Today, April 1, 2014 Systemic Lupus Erythematosus appeared in print, for the first time, and is now officially in my medical record. You would think after hearing so much talk of it from my Hematologist, Ophthalmologist, Rheumatologist’s assistant, and especially from my PCP (we have talked a lot about Lupus)  it wouldn’t have affected me the way it did. I was expecting to see it in print this week, just not today, not from Dr. C, my PCP. Today it caught me off guard. It was one of the rare appointments where the word Lupus wasn’t actually spoken, we talked about symptoms and flares, but the word wasn’t mentioned.

It’s funny, I’ve thought long and hard about how I would feel…in that moment, when I saw those words for the first time, because I knew it was coming. I just forgot to consider it might happen today when I went for my weekly PT/INR Check with Dr. C. I simply forgot to consider it might happen like this, and just like that its all too real again, too fast, too sudden, and it’s something I can’t run away from and I have no choice but to accept it, learn to live with it and endure. To fight the good fight, and live life to it’s fullest. In that moment, words of several appointments played through my head, conversations with family and friends resonated loudly, I was saddened, angered at why all of this is happening to me, and even a little relieved all at the same time. Because at least with Lupus, they know what to do with me.

It worked out this way for a reason I know. After processing this for a few hours, I’m glad it was Dr. C that it came from. I have at least a little history with him. I will be meeting my Rheumatologist Thursday for the first time at my follow-up appointment. At least this way, I won’t be emotional in front of a doctor I’ve just met for the first time, because I still have an issue with crying in front of people I have just met. I am thankful to Dr. C for being the one to do this, he has unknowingly made the rest of this week a lot less stressful for me.

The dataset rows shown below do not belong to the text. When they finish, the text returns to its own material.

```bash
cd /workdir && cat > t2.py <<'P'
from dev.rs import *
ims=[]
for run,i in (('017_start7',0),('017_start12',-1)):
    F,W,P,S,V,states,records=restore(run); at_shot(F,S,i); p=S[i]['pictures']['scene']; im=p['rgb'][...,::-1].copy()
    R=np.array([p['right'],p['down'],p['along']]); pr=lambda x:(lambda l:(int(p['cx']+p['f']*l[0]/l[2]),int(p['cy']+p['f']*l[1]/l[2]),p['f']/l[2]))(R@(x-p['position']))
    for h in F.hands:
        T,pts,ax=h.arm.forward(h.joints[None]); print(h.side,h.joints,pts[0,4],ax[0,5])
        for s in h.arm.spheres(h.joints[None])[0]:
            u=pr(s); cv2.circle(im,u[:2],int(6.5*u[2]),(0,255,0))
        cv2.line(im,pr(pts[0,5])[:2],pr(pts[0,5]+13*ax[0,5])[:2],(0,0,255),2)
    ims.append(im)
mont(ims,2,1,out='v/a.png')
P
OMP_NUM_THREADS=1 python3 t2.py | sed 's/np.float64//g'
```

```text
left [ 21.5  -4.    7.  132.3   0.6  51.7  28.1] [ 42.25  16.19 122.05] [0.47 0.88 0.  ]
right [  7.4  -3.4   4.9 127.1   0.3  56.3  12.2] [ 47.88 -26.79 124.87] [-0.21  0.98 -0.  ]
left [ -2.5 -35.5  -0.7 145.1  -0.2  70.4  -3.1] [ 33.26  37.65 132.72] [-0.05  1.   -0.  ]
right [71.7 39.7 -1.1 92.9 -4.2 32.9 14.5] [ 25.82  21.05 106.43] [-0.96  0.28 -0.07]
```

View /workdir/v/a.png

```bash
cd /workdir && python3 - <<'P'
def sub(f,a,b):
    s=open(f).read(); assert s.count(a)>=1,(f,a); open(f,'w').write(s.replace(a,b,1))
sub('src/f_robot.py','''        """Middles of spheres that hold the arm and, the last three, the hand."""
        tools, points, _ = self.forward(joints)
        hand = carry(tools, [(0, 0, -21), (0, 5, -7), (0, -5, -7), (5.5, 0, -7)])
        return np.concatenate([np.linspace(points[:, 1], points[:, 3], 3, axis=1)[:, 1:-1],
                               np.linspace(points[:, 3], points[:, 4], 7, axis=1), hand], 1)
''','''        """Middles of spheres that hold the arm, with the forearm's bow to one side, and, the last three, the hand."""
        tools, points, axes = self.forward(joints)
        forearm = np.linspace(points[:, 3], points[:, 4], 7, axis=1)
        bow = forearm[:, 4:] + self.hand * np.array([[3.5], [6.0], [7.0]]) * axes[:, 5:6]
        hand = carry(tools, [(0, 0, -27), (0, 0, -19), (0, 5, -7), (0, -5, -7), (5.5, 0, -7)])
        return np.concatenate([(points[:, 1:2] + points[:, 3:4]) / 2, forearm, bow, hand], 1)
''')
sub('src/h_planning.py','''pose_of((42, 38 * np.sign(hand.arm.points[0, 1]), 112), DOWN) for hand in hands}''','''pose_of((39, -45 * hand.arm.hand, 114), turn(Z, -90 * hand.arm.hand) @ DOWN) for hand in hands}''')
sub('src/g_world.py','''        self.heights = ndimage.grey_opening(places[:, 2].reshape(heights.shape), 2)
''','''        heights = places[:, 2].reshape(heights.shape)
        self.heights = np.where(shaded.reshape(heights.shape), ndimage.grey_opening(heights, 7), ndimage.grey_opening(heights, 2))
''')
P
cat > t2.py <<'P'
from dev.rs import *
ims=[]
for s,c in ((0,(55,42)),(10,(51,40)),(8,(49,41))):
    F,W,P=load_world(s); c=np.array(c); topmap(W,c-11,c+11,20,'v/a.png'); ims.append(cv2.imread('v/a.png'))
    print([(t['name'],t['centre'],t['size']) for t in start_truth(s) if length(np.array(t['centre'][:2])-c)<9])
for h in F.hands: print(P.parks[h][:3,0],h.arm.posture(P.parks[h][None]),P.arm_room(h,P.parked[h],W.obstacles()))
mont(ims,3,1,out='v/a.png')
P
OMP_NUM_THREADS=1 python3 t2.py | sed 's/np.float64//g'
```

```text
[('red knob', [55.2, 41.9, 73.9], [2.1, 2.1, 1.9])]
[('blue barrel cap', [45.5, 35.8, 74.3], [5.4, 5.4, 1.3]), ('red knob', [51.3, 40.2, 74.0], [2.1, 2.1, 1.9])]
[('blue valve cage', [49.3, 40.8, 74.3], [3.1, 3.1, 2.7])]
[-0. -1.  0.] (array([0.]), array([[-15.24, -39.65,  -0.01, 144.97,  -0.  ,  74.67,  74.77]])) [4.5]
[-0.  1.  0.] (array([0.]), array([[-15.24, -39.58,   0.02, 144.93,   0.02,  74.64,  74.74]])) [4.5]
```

Dr. C said something at my appointment today on getting back to a point where I can focus on who Nicole is outside all of the medical stuff going on. This conversation was brought up because I told him I was at a point where talking to a psychologist/counselor would be beneficial, that things had finally calmed down enough that I was starting to process things and needed help. He knows I’ve found some amazing support groups relating to Antiphospholipid Syndrome and Lupus so he didn’t think we needed to focus on support that focused around medical conditions at this time. His words though…focus on who Nicole is, I just hope I can remember.

I know one thing that still remains the same as for who I am, my desire to help others. I will focus on that, and start seeking out ways I can do that. It will at least give me something to do with the energy and give me something to focus on.